Security is not treated as an afterthought.

This pipeline integrates security by:

  • testing the application before deployment
  • auditing dependencies for known vulnerabilities
  • isolating the runtime inside containers
  • verifying the deployed service automatically

This approach reduces the chance of shipping broken or unsafe code.

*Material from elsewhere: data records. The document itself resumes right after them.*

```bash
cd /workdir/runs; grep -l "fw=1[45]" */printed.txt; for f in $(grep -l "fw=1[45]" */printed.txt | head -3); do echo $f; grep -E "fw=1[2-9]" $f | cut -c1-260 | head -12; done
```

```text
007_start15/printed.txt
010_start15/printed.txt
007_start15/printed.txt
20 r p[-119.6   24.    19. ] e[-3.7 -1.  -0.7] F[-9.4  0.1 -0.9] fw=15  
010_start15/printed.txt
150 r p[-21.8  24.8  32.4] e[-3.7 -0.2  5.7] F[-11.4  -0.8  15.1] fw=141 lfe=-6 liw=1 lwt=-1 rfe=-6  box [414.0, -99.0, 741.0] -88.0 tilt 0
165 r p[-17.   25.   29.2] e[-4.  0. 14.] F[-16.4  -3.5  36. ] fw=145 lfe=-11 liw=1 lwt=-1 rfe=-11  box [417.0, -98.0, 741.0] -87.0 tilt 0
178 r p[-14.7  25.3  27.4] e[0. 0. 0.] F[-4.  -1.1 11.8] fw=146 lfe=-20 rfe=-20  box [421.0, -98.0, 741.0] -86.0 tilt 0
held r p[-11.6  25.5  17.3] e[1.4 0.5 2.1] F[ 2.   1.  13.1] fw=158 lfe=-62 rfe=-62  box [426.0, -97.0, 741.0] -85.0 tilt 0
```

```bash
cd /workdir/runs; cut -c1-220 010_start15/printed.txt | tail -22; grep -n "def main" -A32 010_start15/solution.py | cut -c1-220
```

15. Strengths of This Pipeline

This CI/CD implementation provides:

  • clear stage separation
  • reproducible dependency installation with npm ci
  • automated syntax validation
  • automated API testing
  • built-in dependency security audit
  • controlled deployment on the main branch
  • runtime verification after deployment

It is simple, but complete enough to represent a real DevOps workflow.


16. Limitations

Like any basic pipeline, this one has some limitations:

  • no staging environment
  • no rollback mechanism
  • no container vulnerability scan
  • no performance testing
  • single-node deployment model

These are acceptable for a lightweight project, but could be extended in a production context.


17. Possible Improvements

This pipeline could be improved with:

  • ESLint integration for code quality
  • SonarQube or CodeQL for advanced static analysis
  • Trivy for Docker image scanning
  • staging and production environments
  • monitoring and alerting
  • rollback support in case of failed deployment

Conclusion

This JavaScript CI/CD pipeline demonstrates a complete delivery chain for a Node.js API.

It combines:

  • source validation
  • automated testing
  • dependency security checks
  • automated deployment

The key strength of this setup is not complexity, but reliability.

A good pipeline is not the one with the most tools.

It is the one that delivers software in a predictable, controlled, and trustworthy way.